なぎちゃんと2人で出かけることは確かにあった。俺のほうが5つも上なのだから当然である。


「…………それでは私は妹同然ではありませんか…………」


「…………やっぱり気にしてたんだな」


なんとなく気づいてはいた。さきちゃんが付き合ってから、付き合う前よりちょっとつまらない顔をすることを。


「……気づいてらしたのに、態度を変えないとは、にーさんは鈍感ではなく、鬼畜でしたか」


「いや、それはさ」


「以前でしたら妹同然でも構いませんでした。妹はとても近い家族関係ですから。でも今はそれでは不満です。私はにーさんの恋人でいたいんです。もっと恋人として扱ってください!」


さきちゃんが珍しく大声を出した。その気持ちは分かる、でも俺にも言い分はある。


「さきちゃん、俺だけが悪いと思う?」


「どういう意味ですか?」


「俺がなぎちゃんにどう呼ばれてるかは知ってる?」


「もちろんです。にーさんって呼んで……、あ……」


さきちゃんがあっと言う顔をした。気づいてなかったのか。


「俺にとって君は妹みたいな存在だったのは否定しない。それでも俺は切り替えようとしたんだけどさ、さきちゃんがずっと俺をなぎちゃんと同じにーさんと呼んでるんじゃ、どこまで恋人として踏み込んでいいから分かんないんだ」


これはずっと思っていたこと。ずっと妹のように扱ってきた女子がいきなり恋人になって、それを切り替えるのは容易ではない。それなのに、その相手が、自分の本当の妹と同じ呼び方で自分を呼んできたら、余計切り替えづらいと派思わないか。

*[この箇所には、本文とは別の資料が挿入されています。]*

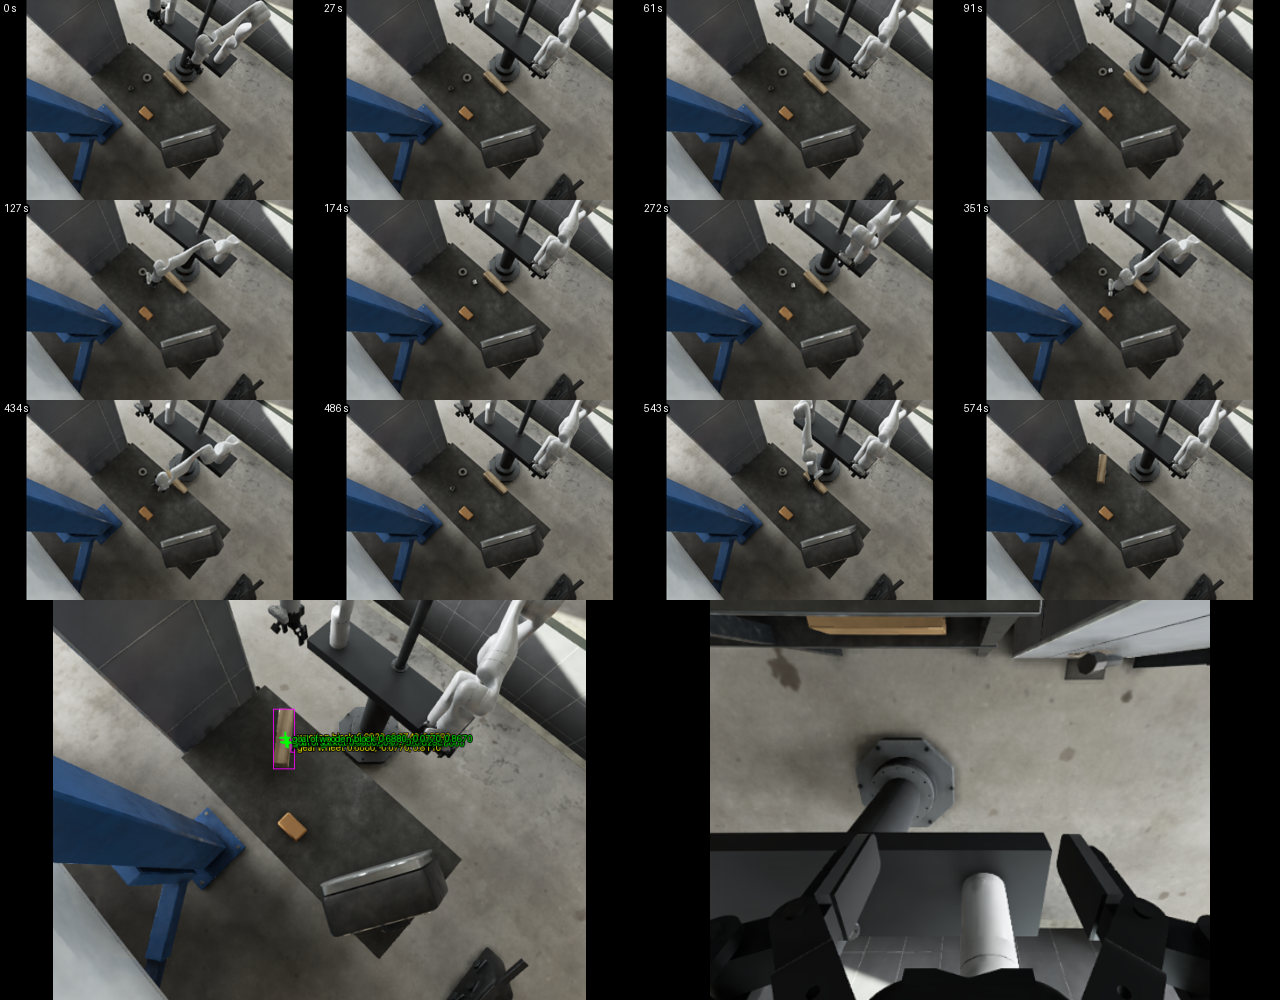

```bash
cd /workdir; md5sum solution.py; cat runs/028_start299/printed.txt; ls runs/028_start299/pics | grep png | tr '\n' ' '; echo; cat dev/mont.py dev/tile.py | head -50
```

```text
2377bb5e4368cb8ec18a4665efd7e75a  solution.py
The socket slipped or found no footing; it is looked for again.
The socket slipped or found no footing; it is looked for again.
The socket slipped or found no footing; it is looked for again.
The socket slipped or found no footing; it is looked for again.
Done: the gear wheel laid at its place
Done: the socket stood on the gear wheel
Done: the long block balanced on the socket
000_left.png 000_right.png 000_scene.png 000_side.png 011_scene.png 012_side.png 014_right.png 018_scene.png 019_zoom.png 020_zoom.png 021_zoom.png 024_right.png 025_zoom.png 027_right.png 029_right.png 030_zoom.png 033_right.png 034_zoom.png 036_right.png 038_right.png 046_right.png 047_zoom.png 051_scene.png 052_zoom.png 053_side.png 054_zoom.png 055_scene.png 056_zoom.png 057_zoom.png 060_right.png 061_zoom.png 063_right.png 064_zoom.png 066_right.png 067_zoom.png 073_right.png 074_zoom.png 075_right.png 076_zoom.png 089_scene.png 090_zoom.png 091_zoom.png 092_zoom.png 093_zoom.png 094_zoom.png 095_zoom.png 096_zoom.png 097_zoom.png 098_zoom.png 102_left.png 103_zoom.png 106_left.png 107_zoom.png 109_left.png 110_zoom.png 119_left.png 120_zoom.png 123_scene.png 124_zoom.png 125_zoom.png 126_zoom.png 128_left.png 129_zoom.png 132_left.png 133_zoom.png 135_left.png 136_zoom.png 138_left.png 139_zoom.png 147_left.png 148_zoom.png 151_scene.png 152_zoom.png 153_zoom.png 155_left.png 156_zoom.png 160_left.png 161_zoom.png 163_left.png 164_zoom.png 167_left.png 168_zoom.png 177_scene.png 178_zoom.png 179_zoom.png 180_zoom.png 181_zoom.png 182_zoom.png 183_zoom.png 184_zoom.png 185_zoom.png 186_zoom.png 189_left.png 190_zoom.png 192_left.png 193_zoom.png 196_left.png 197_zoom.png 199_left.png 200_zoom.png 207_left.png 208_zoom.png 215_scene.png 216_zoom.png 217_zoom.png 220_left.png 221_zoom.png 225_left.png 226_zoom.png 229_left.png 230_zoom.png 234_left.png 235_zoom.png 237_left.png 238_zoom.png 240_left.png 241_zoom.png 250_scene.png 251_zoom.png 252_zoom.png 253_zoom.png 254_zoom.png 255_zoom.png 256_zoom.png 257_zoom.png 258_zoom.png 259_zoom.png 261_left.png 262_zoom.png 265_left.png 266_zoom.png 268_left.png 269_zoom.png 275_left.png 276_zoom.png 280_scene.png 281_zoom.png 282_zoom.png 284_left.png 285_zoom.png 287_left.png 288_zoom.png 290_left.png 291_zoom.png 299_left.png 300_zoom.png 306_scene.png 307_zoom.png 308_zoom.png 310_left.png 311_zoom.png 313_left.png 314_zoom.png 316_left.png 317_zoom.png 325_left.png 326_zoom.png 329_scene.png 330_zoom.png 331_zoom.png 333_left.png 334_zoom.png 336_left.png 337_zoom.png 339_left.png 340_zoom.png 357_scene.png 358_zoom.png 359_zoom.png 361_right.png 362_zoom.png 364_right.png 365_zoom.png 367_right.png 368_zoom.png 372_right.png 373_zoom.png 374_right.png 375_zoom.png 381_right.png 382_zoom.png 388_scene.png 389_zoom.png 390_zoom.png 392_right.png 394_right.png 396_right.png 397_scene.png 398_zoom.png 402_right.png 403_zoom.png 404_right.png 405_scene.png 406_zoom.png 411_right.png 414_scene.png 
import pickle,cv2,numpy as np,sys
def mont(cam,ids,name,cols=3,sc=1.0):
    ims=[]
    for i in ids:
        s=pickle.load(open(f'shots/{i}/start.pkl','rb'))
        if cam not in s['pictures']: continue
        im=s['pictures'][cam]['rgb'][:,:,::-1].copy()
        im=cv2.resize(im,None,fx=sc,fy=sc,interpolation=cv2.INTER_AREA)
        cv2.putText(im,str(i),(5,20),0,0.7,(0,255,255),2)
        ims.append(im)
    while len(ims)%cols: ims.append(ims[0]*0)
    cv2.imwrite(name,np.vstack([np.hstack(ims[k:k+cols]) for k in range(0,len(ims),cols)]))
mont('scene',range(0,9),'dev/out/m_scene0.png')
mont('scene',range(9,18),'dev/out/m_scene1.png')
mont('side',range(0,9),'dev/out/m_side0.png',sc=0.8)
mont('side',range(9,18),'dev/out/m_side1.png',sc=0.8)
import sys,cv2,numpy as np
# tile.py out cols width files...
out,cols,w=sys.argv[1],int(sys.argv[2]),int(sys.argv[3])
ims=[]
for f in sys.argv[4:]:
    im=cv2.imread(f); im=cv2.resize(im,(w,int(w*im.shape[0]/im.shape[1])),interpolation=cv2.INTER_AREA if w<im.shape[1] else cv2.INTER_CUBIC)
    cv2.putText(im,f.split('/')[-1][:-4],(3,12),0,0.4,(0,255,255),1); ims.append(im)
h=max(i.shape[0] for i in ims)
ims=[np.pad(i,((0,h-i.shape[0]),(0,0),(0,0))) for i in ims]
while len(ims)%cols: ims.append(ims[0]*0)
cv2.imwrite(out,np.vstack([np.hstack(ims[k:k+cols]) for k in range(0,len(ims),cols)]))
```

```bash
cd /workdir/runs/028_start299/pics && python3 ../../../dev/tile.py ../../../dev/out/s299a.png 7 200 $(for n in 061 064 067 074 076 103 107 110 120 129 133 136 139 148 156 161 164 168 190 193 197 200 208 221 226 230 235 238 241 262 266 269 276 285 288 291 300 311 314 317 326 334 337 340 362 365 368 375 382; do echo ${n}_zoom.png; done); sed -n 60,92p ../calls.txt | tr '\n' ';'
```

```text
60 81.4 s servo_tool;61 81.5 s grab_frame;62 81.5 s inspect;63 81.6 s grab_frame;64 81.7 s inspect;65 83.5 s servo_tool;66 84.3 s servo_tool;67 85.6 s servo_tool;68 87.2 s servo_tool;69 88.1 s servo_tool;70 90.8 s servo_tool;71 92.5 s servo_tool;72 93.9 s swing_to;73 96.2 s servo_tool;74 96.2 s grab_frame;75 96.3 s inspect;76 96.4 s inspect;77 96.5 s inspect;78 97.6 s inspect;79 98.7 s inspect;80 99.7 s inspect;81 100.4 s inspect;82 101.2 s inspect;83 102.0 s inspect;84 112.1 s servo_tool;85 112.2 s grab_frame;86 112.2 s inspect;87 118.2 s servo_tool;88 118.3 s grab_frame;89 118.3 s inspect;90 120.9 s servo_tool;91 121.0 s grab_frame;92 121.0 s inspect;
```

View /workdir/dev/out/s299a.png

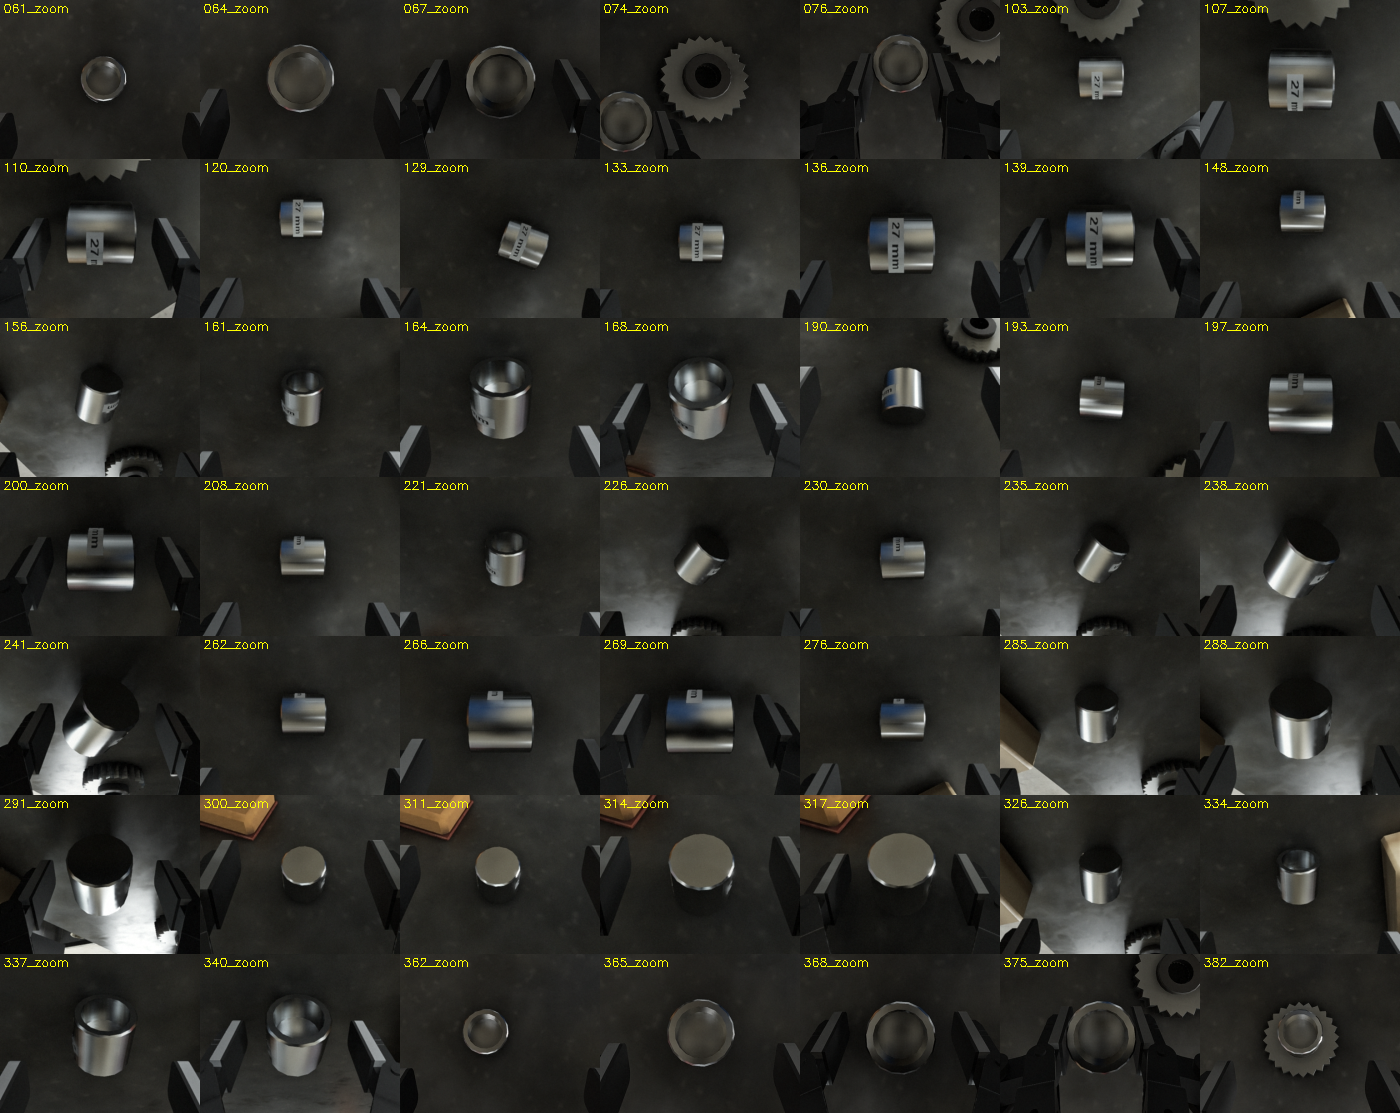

「もちろん、さきちゃんだけの責任じゃないさ。でも、さきちゃんもどこかで妹を卒業できてないとは思うんだ。俺だってさ、兄としてじゃなくて彼氏としてみてほしい気持ちはある。でもさきちゃんがそれだと、俺もどこまでいっていいか分からないんだ。俺ずっともてなかったからさ」


「……すいません……に…………」


にーさんと言いかけてさきちゃんが言葉を濁す。口元が震えて、顔も赤い。


まぁここは俺からだな。俺は彼女に11年待ってもらった。また彼女に求めてはいけない。


「さき子」


「……! あ、ああ……」


「どうだ? これならなぎちゃんとは違うだろ。俺は妹を呼び捨てであだ名じゃない感じで呼ばないぞ」


「……はい! ありがとうございます……俊介さん……!」


こうして俺は高校を卒業し、俺と彼女は兄妹関係を卒業した。


兄と妹という近い関係ではなくなったけど、2人は将来もっと近い関係になる。その確信は彼女の笑顔を見れば確固たるものとなっていくのであった。